Share your dilemmas and get honest opinions from other Mumsnetters.

Am I being entitled?

199 replies

Realtalking · 03/01/2025 12:25

Interested to know thoughts on this…

We have two young children. One 3 yo and 6 month old baby. We have both sets of GP’s close by but support is sporadic. They love their GC and come round and spend time with them but what I really need is for them to take the 3 yo out to 1) give me a break and 2) let them run off energy, explore new things that is hindered with a young baby. I take them out often, playgroups, park and walks but I can’t commit to long periods of time with the baby who struggles with reflux and I can see my 3 yo needs more time out the house.

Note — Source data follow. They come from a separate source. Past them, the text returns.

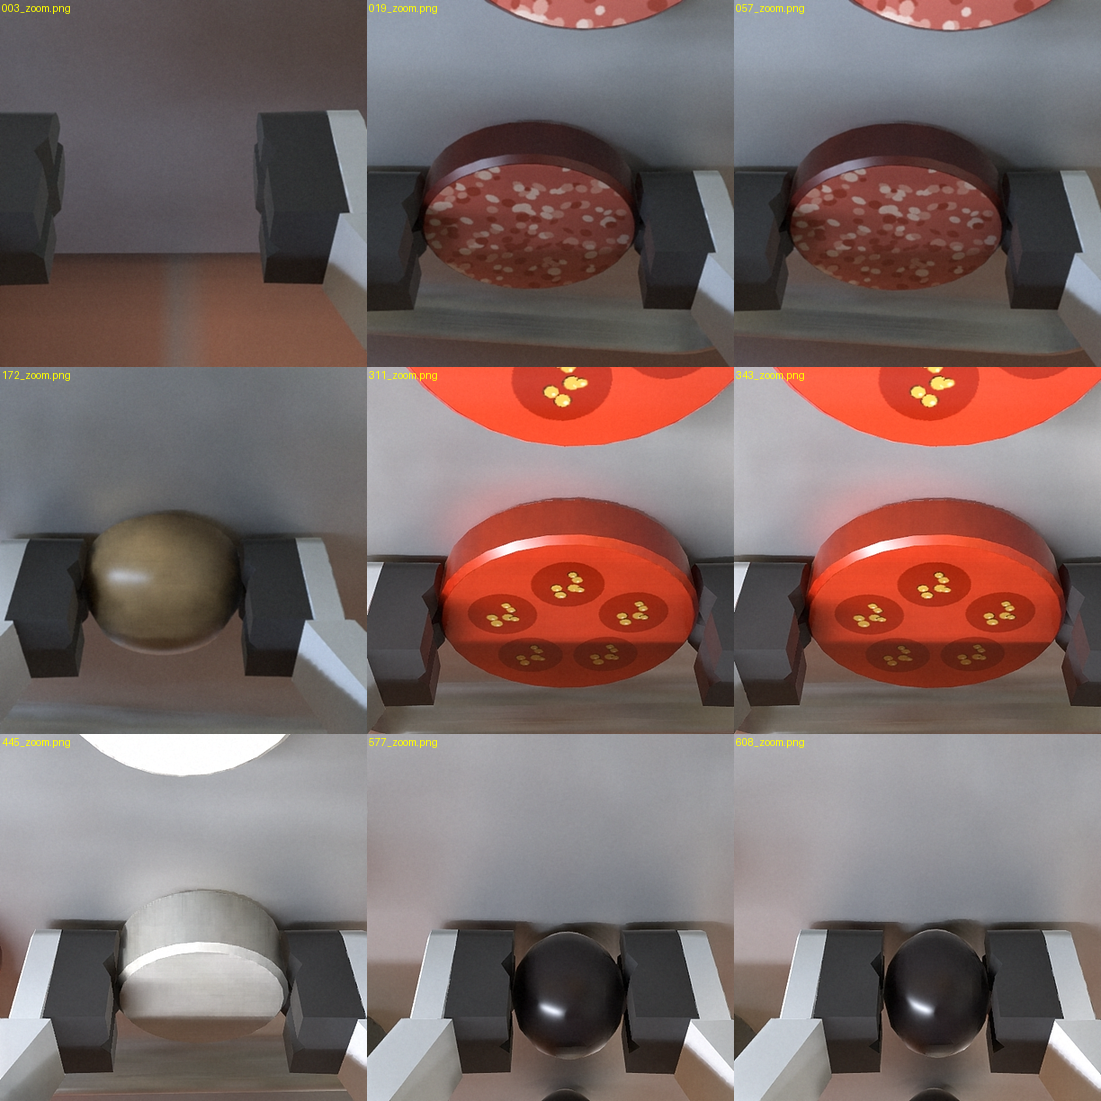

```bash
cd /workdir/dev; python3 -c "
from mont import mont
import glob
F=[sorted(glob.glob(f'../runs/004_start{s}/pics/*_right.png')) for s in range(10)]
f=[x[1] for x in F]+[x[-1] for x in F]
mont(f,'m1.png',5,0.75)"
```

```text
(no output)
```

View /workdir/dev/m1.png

Should I be expecting more from GP’s or do I sound entitled? Friends say I should ask the GP’s to do take out the 3yo or have them overnight. They’ve never had the 3yo overnight. They’re not elderly and work minimal hours. They’ve got the car seats sorted so I presumed they’d done that for day trips but nothing. DH works long hours so often it is me with both kids, including dinner, bath bedtime alone. I’ve mentioned this to my mum and help is offered but often a play date at her house (never outside) and I have to drop her (lives 5 mins walk) which is a big task with two kids and I just feel like it’s a huge favour to ask.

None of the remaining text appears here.